The Jackson Free Press recently submitted an information request to the city of Jackson for some fairly modest figures. We asked for the ratio of the number of police cars to the number of working police cars the city owned. We also asked for the most recent major crime figures at the time (figures that should already conceivably exist for the benefit of precinct commanders), and we asked for JPD's fuel expenditures for 2005 through 2008.
We got back three pages of mostly blank space: one page contained a four-line paragraph; one contained a list of four numbers; and the last contained a list of six numbers. One of the numbers on the last page proved wrong, according to other media sources, so we didn't bank too much on the rest of them.

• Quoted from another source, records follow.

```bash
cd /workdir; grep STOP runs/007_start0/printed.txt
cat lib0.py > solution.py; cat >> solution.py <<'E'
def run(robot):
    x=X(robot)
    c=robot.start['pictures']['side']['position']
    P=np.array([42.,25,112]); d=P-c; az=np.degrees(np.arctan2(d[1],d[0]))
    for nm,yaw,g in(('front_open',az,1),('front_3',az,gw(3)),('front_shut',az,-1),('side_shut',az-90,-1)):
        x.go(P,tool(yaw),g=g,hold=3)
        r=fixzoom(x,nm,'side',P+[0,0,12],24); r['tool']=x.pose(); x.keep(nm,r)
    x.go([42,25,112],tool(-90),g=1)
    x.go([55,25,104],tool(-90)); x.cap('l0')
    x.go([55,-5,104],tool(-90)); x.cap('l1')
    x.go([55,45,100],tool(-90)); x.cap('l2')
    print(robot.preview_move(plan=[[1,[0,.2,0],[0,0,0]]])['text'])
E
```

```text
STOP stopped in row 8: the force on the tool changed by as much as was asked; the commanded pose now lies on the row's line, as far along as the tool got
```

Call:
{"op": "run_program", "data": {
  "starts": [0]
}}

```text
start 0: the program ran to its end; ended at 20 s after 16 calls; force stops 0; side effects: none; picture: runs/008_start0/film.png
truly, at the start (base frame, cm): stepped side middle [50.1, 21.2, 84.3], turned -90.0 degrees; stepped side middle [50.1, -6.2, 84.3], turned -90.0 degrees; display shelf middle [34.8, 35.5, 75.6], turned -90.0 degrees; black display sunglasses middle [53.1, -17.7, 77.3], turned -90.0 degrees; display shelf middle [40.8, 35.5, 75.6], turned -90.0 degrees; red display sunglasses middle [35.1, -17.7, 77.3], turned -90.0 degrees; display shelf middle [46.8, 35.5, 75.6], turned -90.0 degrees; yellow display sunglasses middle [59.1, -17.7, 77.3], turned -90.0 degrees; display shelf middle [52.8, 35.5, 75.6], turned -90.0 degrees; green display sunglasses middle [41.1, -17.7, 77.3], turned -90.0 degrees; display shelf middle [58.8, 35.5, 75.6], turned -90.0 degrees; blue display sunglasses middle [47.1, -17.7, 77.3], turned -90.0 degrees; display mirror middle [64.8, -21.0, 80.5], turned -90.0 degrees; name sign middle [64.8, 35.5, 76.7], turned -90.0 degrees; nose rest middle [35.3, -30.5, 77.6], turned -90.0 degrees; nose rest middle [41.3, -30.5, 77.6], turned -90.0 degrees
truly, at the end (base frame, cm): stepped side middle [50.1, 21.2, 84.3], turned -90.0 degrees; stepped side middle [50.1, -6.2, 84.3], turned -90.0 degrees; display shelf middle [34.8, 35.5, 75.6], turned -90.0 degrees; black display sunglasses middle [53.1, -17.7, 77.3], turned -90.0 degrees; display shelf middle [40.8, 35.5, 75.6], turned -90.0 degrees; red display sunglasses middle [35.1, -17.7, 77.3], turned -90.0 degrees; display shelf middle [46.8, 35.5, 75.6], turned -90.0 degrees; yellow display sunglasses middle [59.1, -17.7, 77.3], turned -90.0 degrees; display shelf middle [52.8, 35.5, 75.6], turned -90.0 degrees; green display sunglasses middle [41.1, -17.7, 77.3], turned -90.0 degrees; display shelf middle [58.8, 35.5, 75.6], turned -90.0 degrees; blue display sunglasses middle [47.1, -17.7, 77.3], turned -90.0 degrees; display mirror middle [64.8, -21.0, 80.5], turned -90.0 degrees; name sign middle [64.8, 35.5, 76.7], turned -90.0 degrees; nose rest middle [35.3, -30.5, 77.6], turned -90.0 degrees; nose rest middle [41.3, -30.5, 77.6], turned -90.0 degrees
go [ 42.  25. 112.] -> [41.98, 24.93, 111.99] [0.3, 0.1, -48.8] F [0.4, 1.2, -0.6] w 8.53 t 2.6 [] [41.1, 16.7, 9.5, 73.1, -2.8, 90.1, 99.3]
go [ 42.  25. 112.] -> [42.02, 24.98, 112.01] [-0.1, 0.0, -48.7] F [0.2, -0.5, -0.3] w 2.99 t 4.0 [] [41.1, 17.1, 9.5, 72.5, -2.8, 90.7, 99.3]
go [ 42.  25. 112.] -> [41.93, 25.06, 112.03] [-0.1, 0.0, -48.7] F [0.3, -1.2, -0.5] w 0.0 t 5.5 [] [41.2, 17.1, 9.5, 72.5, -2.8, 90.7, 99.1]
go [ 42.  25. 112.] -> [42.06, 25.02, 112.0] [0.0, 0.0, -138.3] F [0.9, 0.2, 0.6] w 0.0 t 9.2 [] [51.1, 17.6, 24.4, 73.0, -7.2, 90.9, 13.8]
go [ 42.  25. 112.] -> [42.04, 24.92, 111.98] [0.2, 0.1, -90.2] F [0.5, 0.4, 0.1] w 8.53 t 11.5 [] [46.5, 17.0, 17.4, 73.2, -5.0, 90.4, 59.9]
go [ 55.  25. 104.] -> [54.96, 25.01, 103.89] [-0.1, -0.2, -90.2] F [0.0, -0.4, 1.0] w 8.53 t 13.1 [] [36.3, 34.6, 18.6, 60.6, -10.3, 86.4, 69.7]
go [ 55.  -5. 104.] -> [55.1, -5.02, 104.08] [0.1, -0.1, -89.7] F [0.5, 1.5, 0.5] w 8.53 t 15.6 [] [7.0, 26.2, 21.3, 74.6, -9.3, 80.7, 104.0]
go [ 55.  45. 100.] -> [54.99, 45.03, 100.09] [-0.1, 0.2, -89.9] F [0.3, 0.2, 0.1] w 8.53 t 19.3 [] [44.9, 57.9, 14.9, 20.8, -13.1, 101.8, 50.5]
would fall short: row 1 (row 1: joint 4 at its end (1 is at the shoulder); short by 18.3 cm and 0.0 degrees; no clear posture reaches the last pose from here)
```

The city charged us $33.75 for that piece of work. Moments later, though, we found that the city has nothing on the Secretary of State's office.
The JFP submitted another information request for copies of executive orders for pardons by Govs. Kirk Fordice, Ronnie Musgrove and Haley Barbour. To provide that public information, the SOS said they'd charge us $1 per page for paper, amounting to $59. They'll also charge us $48 for administrative costs ($6 per hour for two interns to pull the orders from books) and another $56 to get salaried lawyers to approve the information, which was already released to the public and, therefore, public knowledge.
The $160 fee is clearly punitive. We're not even going to ask why the state won't accept cash, credit or debit cards or personal checks for the information. Money orders, or certified or corporate checks, if you please. Pfeh.
Getting information out of the state government in Mississippi has rarely been easy. Ours is a government designed to protect those in power, to safeguard Jim Crow-era policies that appear downright barbaric to outsiders. It was never intended to be a system of checks and balancesunless of course, it means corporate surrogates in government putting the check on lawyers and regulation.
It's time for Mississippi government, both local and state, to step up and be a government of the people. In case you didn't know: The media qualifies on every count as the ears and eyes of "the people." We wouldn't have our jobs if people didn't value our information about the government, and right now, our information is telling them that you have something to hide.
Punishing the Jackson Free Press for requesting public information will only make us more determined to pry it out of officials with backward ideas.